Dalam UU No.27/2007, pulau kecil memiliki luas lebih kecil atau sama dengan 2.000 km2, termasuk Kabupaten Konawe Kepulauan masuk kategori pulau kecil yang dikecualikan kegiatan pertambangan. Kabupaten Konawe Kepulauan seluas sekitar 706km2.
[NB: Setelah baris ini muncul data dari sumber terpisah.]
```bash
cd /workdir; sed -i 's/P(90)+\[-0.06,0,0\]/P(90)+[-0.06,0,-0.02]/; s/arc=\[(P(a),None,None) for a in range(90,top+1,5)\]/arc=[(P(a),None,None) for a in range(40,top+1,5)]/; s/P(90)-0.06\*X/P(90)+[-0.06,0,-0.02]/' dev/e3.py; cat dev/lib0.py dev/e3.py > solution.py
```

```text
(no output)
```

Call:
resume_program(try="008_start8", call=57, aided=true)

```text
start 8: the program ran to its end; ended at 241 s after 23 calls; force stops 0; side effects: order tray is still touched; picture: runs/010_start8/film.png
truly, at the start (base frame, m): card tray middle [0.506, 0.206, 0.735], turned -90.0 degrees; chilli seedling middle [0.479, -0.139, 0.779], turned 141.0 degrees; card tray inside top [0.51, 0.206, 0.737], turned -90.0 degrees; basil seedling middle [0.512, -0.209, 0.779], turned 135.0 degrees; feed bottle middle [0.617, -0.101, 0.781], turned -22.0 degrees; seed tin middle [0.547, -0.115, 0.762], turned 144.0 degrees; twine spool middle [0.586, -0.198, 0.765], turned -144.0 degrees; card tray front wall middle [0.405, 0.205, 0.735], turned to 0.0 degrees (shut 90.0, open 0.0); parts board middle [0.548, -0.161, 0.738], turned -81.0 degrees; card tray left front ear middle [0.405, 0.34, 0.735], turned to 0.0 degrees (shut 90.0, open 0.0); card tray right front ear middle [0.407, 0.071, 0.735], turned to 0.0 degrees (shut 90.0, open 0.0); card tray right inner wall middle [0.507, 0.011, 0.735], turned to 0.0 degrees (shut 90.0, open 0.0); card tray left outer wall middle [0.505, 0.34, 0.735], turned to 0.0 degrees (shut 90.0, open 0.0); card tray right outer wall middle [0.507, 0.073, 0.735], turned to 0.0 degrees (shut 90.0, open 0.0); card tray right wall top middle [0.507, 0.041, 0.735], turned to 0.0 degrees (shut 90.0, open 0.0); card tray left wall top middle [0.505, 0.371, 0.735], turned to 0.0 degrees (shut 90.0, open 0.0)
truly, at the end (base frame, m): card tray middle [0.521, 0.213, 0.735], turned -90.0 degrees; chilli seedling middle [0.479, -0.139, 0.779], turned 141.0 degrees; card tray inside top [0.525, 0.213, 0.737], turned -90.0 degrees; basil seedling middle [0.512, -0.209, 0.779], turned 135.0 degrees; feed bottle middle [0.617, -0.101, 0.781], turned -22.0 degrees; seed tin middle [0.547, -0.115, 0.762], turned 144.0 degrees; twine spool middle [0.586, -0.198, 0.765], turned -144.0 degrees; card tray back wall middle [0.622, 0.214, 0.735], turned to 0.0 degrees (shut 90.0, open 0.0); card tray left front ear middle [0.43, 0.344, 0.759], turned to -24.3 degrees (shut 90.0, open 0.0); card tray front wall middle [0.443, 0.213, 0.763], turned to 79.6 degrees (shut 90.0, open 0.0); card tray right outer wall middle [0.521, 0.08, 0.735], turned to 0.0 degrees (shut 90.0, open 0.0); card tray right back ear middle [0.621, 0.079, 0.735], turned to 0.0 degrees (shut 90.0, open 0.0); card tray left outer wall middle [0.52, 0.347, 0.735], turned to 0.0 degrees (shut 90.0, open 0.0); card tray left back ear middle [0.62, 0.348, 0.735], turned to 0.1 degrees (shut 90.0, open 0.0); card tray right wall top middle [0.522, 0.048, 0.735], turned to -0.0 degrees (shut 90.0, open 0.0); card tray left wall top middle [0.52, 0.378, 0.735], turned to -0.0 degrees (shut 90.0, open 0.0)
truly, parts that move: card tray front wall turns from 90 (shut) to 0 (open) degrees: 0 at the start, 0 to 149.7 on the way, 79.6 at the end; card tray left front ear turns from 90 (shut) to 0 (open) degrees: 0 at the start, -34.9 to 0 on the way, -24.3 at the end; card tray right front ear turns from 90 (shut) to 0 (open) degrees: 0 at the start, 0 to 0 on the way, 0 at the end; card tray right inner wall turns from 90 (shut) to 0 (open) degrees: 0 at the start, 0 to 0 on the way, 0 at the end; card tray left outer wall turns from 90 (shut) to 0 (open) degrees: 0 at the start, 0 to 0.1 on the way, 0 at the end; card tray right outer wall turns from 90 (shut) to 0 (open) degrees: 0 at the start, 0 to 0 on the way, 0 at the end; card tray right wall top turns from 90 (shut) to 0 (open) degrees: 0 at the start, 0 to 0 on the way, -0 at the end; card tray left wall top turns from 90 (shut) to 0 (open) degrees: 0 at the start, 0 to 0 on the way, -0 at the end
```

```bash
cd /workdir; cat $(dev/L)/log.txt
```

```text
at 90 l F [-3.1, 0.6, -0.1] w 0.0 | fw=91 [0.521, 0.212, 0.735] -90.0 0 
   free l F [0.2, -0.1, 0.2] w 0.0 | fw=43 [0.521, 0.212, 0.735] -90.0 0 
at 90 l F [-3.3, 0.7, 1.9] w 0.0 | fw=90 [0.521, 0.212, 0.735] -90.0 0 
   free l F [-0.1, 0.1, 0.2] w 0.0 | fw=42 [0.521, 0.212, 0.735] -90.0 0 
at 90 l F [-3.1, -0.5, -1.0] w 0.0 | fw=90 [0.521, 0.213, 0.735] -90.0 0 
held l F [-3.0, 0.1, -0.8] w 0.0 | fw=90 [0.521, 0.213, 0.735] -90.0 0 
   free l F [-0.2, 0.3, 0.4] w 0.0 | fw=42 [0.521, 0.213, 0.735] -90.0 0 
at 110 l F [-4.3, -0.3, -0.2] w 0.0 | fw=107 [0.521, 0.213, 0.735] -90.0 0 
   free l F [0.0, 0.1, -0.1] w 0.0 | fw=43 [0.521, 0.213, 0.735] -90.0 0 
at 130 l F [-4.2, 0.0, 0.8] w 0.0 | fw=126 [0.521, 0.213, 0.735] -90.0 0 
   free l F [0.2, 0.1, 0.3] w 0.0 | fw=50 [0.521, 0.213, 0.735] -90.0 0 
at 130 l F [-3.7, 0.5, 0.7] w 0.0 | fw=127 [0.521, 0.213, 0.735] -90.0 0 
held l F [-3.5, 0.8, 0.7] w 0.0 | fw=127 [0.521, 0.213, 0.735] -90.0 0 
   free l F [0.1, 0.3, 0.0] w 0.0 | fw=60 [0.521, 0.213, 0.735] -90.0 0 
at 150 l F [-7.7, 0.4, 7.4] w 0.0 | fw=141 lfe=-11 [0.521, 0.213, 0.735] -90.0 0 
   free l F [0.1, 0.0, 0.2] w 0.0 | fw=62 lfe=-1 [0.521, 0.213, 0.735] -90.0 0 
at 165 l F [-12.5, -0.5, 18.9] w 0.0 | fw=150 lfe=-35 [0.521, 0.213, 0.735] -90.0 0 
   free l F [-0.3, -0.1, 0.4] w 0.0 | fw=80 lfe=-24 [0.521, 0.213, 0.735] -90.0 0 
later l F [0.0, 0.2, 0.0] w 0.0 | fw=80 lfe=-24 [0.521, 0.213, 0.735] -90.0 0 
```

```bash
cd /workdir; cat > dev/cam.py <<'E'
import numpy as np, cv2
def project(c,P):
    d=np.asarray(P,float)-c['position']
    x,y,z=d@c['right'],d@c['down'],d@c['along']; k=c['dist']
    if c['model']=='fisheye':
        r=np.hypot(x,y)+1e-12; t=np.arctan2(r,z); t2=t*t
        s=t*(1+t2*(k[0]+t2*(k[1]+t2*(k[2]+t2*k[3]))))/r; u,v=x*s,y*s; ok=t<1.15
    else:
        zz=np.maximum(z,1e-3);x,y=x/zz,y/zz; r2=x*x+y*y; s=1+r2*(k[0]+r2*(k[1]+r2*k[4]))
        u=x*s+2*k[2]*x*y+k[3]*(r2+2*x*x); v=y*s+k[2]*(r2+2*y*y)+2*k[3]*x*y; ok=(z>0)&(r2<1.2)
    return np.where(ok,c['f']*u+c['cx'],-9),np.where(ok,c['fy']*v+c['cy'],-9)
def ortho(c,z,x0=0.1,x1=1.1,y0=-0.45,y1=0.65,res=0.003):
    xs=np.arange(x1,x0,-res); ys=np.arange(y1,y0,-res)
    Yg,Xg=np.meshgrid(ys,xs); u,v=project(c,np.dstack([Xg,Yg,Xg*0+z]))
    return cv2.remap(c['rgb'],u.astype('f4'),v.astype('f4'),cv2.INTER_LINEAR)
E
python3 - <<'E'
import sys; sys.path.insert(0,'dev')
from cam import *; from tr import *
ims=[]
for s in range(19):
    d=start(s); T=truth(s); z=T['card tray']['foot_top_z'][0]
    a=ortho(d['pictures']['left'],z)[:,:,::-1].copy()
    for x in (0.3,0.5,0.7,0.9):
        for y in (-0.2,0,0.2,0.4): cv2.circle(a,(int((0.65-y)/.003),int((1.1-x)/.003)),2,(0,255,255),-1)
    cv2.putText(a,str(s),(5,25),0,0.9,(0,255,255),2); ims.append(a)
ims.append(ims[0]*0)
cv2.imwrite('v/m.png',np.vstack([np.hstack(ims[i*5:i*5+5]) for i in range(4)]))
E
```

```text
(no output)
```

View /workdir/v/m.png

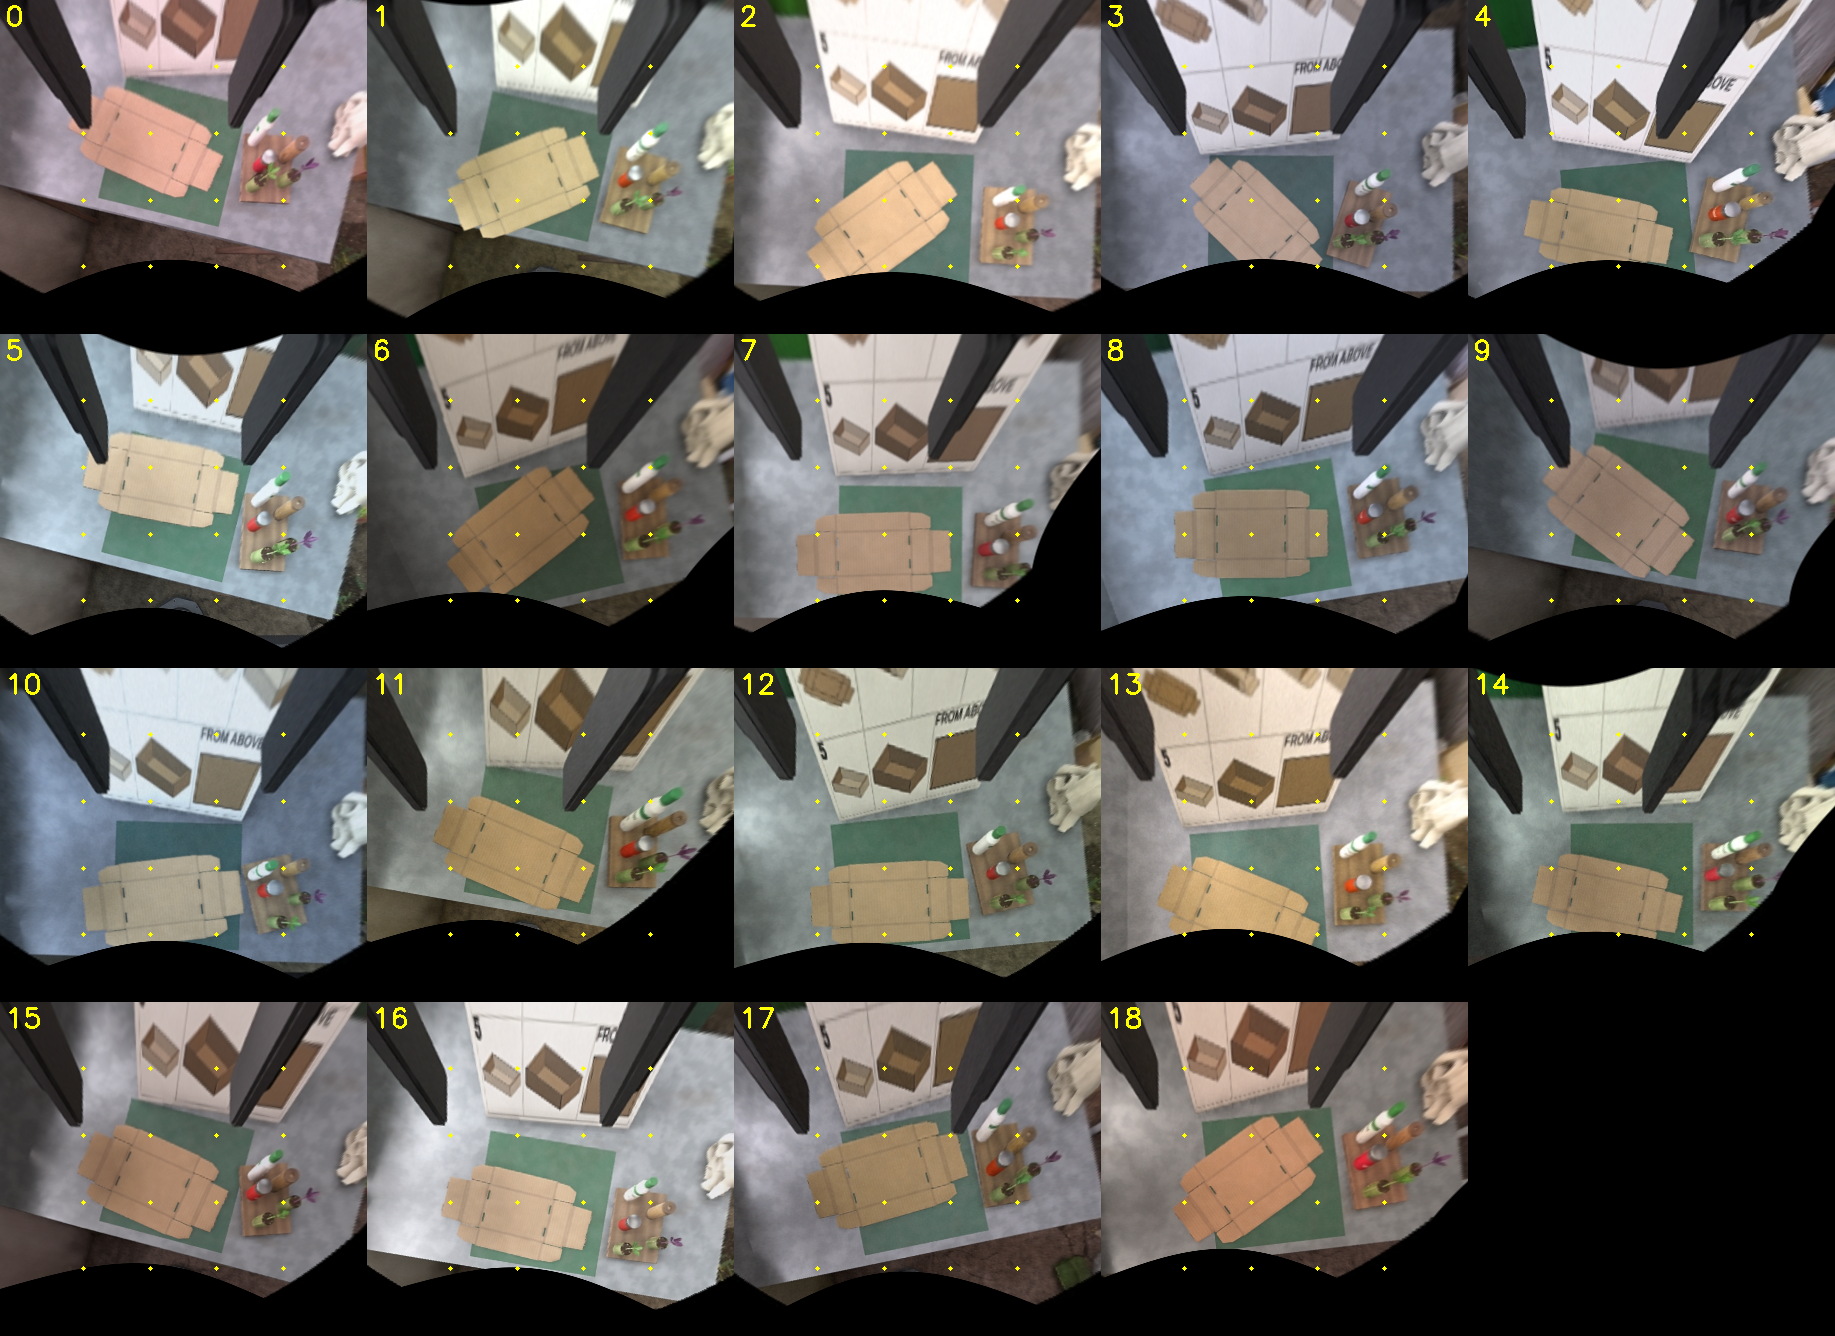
GKP menggugat Pasal 37 huruf K, yang menyebutkan, dalam pemanfaatan wilayah pesisir dan pulau-pulau kecil, setiap orang langsung atau tidak langsung dilarang melakukan penambangan mineral pada wilayah yang apabila secara teknis dan/atau ekologis dan/atau sosial dan/atau budaya menimbulkan kerusakan lingkungan dan/atau pencemaran lingkungan dan/atau merugikan masyarakat sekitarnya.

Koalisi menilai,  permohonan GKP itu sebagai upaya GKP melegalkan pertambangan di Pulau Wawonii.  Kalau MK kabulkan permohonan itu, berdaya rusak parah karena akan mencakup semua pertambangan di pulau-pulau kecil di Indonesia. Kerusakan ekologis dan konflik sosial pun bisa makin parah.

Jamil, Kepala Divisi Hukum Jatam Nasional, mengatakan, Pulau Wawonii sebagai tempat lahir dan identitas masyarakat yang tidak bisa tergantikan. Ketika pulau kecil ditambang, bisa dikatakan terjadi eco-genosida.

“Ketika tanah dan pesisir dirusak, bagaimana masyarakat bisa melanjutkan hidup. Ini dibunuh pelan-pelan… Orang Wawonii ketika pulau hilang dan diperparah dengan perubahan iklim, mau pulang ke mana?,” katanya.